Certes Saint Paul s’intéresse d’abord à la tenue de la femme dans les assemblées religieuses, rien n’est dit sur les lieux publics. Mais il semble qu’à cette époque la femme était perçue comme devant être soumise et appartenant à son mari. Son statut était proche de celui des esclaves. C’est ainsi que 5 siècles plus tard, la position du prophète Mahomet paraît bien plus avancée pour ne pas dire révolutionnaire.
En conséquence, il faut être prudent lorsqu’on parle du voile. Il n’est pas une injonction du Coran, mais une pratique des époques qui nous précèdent.
Je me souviens d’ailleurs que ma grand-mère, dans les années 50, se couvrait la tête et mettait un voile transparent sur son visage toutes les fois où elle se rendait au temple, reprochant à ma mère (sa bru) de ne pas en faire autant. La question prioritaire est de savoir ce que la religion garde des traditions et des textes des livres dits « sacrés » comme la Bible ou le Coran.
Peut-on s’autoriser d’autres interprétations qui permettraient à chacun de pratiquer sa religion tout en abandonnant ces traditions. Il ne suffit pas d’interdire la burqa pour défendre les droits des femmes, ce serait pour elles leur retirer des droits religieux. Il me paraît plus important de s’intéresser aux raisons pour lesquelles les femmes la portent. J’ai pu remarquer que des écrivains musulmans posaient la question des coutumes ancestrales dans leur religion ainsi que celle de l’interprétation des textes du Coran, comme s’est posée et se pose encore l’interprétation des textes de la Bible. Je vois dans ces interrogations plus d’avenir que dans de simples interdits toujours près à être exploités par les plus radicaux !
La problématique soulevée par le voile n’est pas à chercher seulement dans l’islam mais dans les profondeurs de l’histoire.

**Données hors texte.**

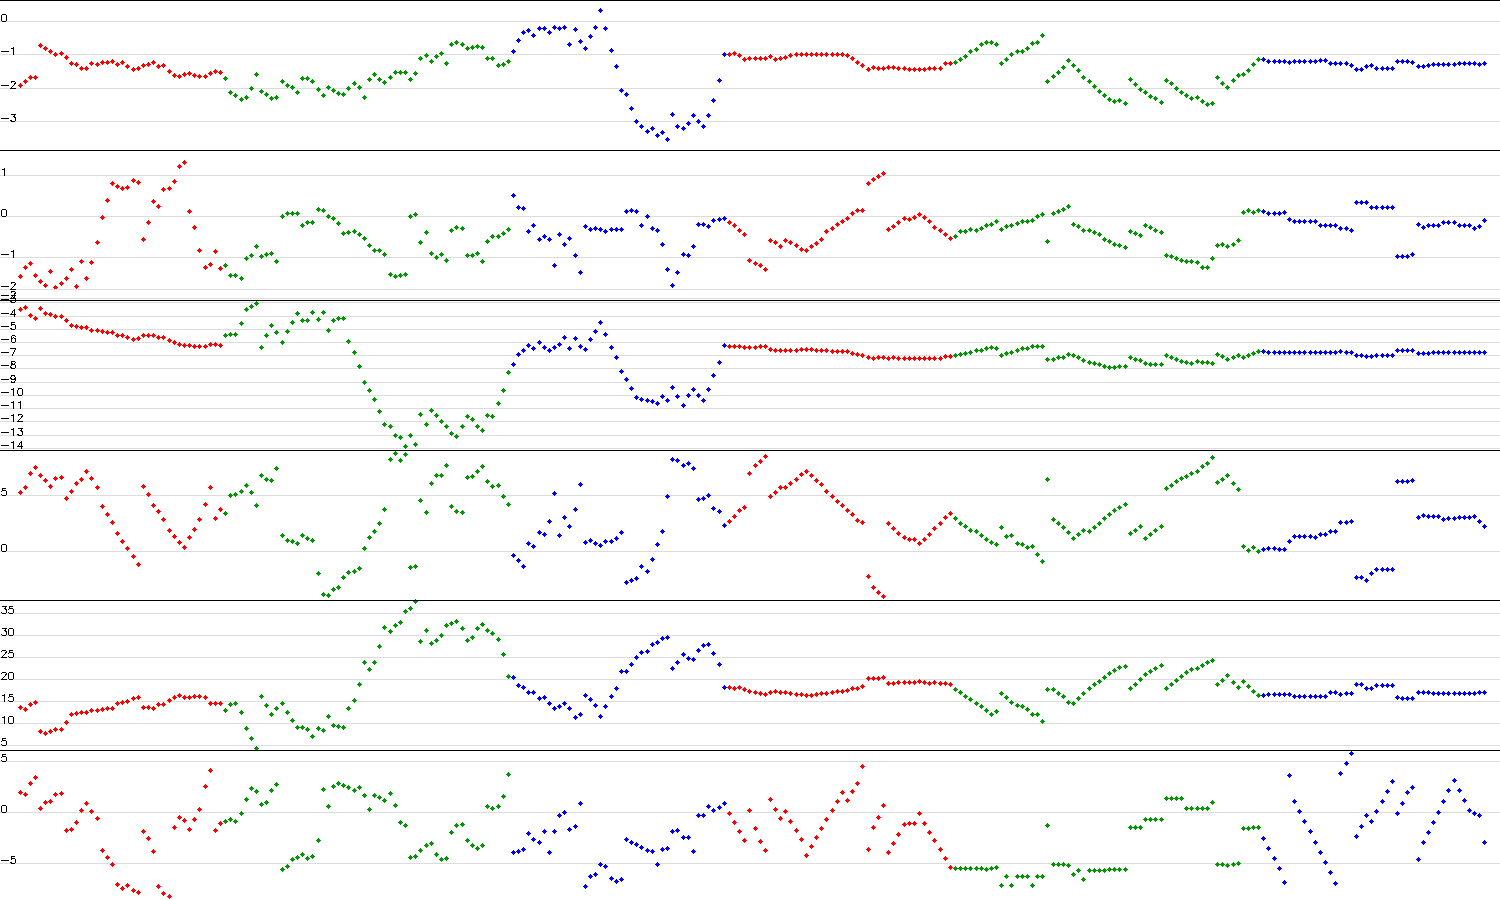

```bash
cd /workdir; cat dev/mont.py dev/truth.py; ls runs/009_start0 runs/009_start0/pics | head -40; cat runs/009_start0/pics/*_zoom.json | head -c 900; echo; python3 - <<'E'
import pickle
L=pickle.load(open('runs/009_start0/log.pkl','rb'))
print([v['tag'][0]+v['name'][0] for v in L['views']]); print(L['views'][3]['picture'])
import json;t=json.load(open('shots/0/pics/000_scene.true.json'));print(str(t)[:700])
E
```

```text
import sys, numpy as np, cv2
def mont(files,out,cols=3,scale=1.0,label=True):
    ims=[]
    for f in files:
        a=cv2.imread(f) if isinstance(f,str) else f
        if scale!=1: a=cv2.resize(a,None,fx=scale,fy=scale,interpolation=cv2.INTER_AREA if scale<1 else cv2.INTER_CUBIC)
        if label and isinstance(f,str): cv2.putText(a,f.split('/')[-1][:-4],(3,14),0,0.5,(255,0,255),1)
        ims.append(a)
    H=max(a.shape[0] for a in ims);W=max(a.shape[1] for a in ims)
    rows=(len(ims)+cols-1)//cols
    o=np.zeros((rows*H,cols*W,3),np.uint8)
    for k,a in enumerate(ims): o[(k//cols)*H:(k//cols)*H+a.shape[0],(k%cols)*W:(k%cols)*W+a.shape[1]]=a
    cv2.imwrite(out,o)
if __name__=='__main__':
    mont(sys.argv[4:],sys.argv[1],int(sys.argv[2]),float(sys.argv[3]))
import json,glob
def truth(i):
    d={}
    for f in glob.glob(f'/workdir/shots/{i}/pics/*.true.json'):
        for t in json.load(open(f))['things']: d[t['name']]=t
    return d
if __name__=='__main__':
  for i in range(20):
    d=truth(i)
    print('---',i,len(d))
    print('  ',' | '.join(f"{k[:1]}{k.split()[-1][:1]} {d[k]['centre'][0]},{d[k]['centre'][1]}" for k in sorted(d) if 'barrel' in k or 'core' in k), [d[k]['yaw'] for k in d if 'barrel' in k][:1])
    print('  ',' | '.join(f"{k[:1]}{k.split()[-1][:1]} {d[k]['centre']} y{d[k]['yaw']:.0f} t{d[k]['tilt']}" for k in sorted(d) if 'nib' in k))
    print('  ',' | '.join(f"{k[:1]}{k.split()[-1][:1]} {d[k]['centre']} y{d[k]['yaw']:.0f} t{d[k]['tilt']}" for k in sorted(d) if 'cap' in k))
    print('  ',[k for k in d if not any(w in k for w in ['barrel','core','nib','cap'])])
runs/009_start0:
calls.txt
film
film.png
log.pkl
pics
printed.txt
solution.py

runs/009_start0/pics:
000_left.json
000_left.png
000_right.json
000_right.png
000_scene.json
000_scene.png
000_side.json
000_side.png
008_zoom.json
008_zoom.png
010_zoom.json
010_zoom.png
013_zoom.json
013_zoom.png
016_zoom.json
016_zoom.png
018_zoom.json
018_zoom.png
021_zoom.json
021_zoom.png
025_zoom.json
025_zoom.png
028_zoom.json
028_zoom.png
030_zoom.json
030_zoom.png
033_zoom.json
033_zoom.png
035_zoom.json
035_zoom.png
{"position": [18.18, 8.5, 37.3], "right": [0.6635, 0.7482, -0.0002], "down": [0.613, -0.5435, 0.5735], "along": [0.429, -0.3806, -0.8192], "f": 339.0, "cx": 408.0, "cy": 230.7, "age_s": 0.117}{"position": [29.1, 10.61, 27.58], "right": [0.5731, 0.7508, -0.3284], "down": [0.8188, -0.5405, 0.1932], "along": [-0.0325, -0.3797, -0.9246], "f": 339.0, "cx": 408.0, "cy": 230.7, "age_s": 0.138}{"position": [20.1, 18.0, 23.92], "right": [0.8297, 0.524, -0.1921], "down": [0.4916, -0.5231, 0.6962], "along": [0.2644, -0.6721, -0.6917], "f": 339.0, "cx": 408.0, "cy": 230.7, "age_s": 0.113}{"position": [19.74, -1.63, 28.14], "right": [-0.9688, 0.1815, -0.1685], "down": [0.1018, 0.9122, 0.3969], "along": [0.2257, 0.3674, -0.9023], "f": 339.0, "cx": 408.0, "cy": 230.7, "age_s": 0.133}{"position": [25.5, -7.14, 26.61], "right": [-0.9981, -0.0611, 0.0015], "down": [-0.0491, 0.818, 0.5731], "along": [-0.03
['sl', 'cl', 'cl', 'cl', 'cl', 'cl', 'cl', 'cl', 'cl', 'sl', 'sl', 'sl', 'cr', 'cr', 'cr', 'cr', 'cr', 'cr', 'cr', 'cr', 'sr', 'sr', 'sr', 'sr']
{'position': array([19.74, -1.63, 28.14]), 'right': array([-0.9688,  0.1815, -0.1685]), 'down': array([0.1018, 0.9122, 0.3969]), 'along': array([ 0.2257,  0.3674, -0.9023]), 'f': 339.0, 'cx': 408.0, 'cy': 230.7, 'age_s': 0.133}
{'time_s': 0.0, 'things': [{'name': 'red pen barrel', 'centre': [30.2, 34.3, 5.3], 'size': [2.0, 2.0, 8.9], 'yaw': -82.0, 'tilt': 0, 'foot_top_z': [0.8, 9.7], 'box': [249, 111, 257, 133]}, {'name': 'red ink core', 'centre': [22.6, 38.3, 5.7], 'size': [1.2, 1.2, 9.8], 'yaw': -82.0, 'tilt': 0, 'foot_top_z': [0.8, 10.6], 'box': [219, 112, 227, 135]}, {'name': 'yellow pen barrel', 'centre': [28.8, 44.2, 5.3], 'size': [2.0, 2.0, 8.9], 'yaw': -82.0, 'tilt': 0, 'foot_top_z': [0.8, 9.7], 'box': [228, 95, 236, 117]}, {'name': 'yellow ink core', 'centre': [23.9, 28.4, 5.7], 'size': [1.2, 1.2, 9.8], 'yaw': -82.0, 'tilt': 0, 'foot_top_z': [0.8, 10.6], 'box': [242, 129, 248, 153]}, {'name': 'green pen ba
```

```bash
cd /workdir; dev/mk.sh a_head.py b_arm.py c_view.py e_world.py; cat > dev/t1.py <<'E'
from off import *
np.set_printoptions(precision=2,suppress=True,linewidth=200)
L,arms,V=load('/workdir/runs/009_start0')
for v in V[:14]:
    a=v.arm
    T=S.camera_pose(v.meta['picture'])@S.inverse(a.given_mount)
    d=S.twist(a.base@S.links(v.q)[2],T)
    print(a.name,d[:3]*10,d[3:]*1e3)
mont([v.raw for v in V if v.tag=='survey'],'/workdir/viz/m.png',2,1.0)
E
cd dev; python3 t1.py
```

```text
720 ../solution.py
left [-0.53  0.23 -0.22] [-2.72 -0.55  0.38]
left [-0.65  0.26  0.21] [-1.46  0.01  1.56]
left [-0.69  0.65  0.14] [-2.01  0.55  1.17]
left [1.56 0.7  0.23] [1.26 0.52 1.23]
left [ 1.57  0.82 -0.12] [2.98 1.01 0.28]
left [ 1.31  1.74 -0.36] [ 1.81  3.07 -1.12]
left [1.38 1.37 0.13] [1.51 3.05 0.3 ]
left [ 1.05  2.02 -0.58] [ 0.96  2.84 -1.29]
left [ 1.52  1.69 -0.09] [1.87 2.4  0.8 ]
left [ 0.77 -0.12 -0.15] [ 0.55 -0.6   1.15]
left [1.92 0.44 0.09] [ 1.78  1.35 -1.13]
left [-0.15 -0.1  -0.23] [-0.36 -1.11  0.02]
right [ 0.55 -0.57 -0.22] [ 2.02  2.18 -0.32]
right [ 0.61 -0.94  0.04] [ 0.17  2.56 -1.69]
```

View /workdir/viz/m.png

Que l’on me comprenne bien, je ne défends pas la burqa. Je dis seulement que ce qu’on lui reproche, à savoir la soumission et la dépendance, est aussi justifié dans la Bible. Il a fallu des siècles pour s’en émanciper ; et le combat n’est pas terminé, loin s’en faut. Il suffit de regarder aux dogmes du catholicisme et aux pratiques de certaines églises protestantes en particulier aux USA. Voile, burqa, niquab, ne peuvent être attribués seulement à la pratique religieuse. Il ne suffit pas de les interdire mais de s’interroger sur ce qui permettra à toutes celles qui souhaitent pratiquer leur religion, d’évoluer vers des formes de vie qui n’enferment pas la femme dans la dépendance et la soumission à l’égard de l’homme. Les femmes ont droit à la liberté, condition première de l’amour. Les religions peuvent en être convaincues puisqu’elles se veulent en être les messagères.
Si une loi interdit le port de la burqa, ce n’est pas seulement parce qu’elle représente la dépendance et la soumission de la femme, c’est aussi parce que dans l’organisation de notre société laïque, il y a des pratiques publiques impossibles y compris lorsqu’elles sont fondées religieusement. Le religieux reste sous le contrôle de l’Etat pour ce qui est de sa manifestation publique. Ceci dit nous nous devons de mieux y réfléchir afin de respecter la même laïcité pour tous. On ne peut pas d’un côté interdire l’appel à la prière du haut d’un minaret et sonner les cloches pour aller à la messe ou au culte. On ne peut pas avoir comme jours fériés des fêtes chrétiennes et aucun jour pour les autres religions. On doit cesser de poser des crucifix et des vierges aux coins des rues et sur les collines si on impose aux autres la plus grande discrétion sur les signes religieux. Une civilisation prometteuse ne se fait pas en excluant les pratiques des autres mais en harmonisant les apports de chacun. Un juste équilibre est à trouver. C’est le rôle de l’Etat.